Complex ethical issues are also revealed in two documentaries. In P.S. Jerusalem,  following the death of her father -- the noted journalist and author Amos Elon. the director Danae Elon moves her young family from New York to her hometown of Jerusalem and intimately captures the experiences and endless questions of her two young boys as they confront the reality around them. In Sonita, the filmmaker Rokhsareh Ghaem Maghami documents and ultimately alters the course of the life of  the feisty Afghan teenager Sonita, who despite living as a refugee in Iran, where female singers are banned from singing solo, and her familys plans to sell her for $9,000 as a teenage bride, is determined to become a famous rapper.

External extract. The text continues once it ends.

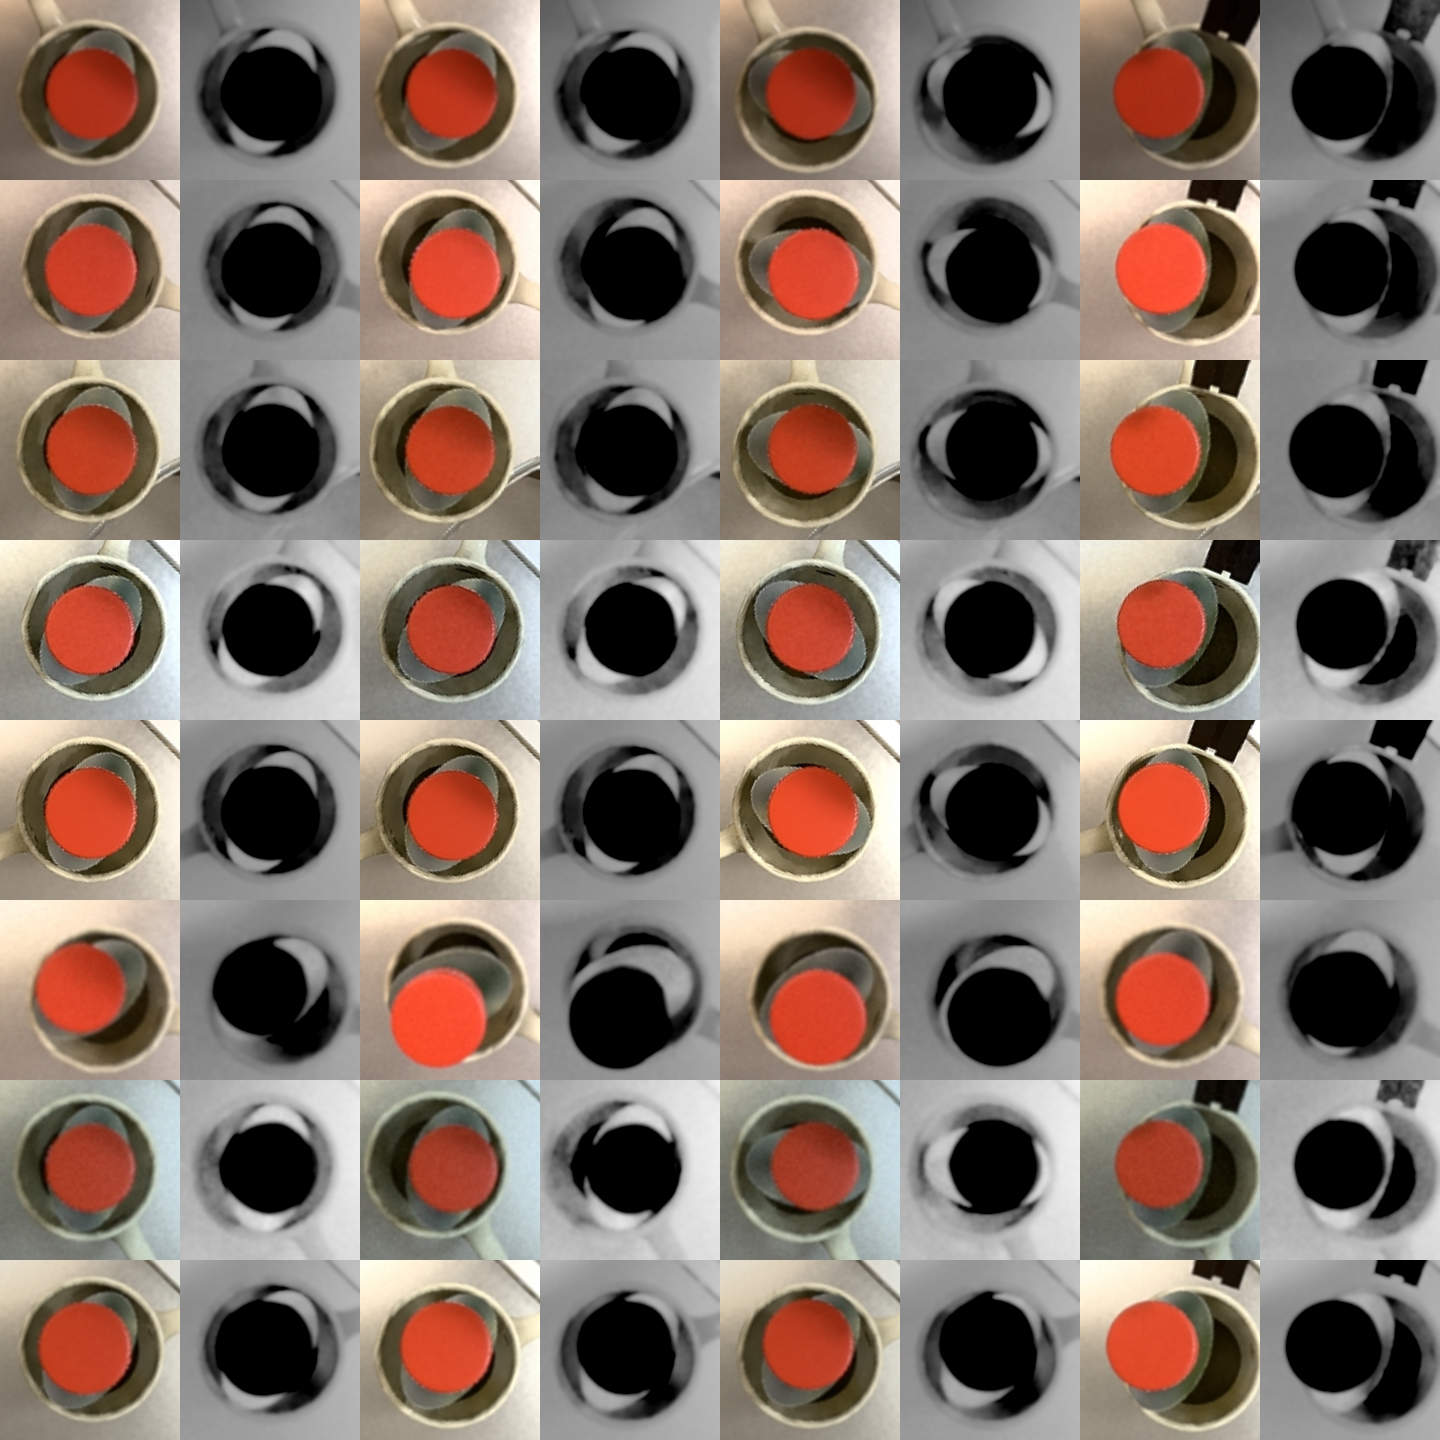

Another artist as agitator is profiled in Adam Sjöbergs Korea/China-focused documentary I Am Sun Mu, which delves into the life and work of the anonymous North Korean artist who defected to the south and worked under a defiant alias meaning no boundaries to criticise the repressive regime of Kim Jong-un. Offered a solo exhibition in China, Sun Mu prepares his show undercover, risking freedom and safety to expose the truth through art.

Two festival titles examine the state of LGBT rights in two of the worlds superpowers: the US and China. In China, Sophia Luvaras Inside the Chinese Closet exposes the difficult decisions young LGBT people are making – including fake marriages - when forced to balance their quest for love with parental and cultural expectations. Jean Carlomustos Larry Kramer In Love & Anger portrays the legendary author, pioneering activist and playwright Larry Kramer, who called in the 1980s for direct action to make AIDS a national issue, forever changing public health policy. Kramer remains one of the most outspoken and controversial figures in contemporary gay America.

Another change maker takes centre stage in Richard Todds Frackman, about the Australian accidental anti-fracking activist Dayne Pratzsky who takes on international gas companies in an effort to halt industrial-scale fracking in the state of Queensland. In his transformation from pig-shooter to global activist, he brings together a peculiar alliance of farmers, activists and political conservatives who unite behind him in protest.

Eight of the festival films are directed by women, including Gini Retickers The Trials of Spring, a selection of shorts that look at women from Bahrain, Libya, Syria and Yemen who were on the front lines of the Arab Spring uprisings five years ago and took to the streets beside men, their signs held high. But as the jubilation of revolution gave way to the convoluted process of governing – and often the chaos and blood of war – women disappeared from the mainstream story.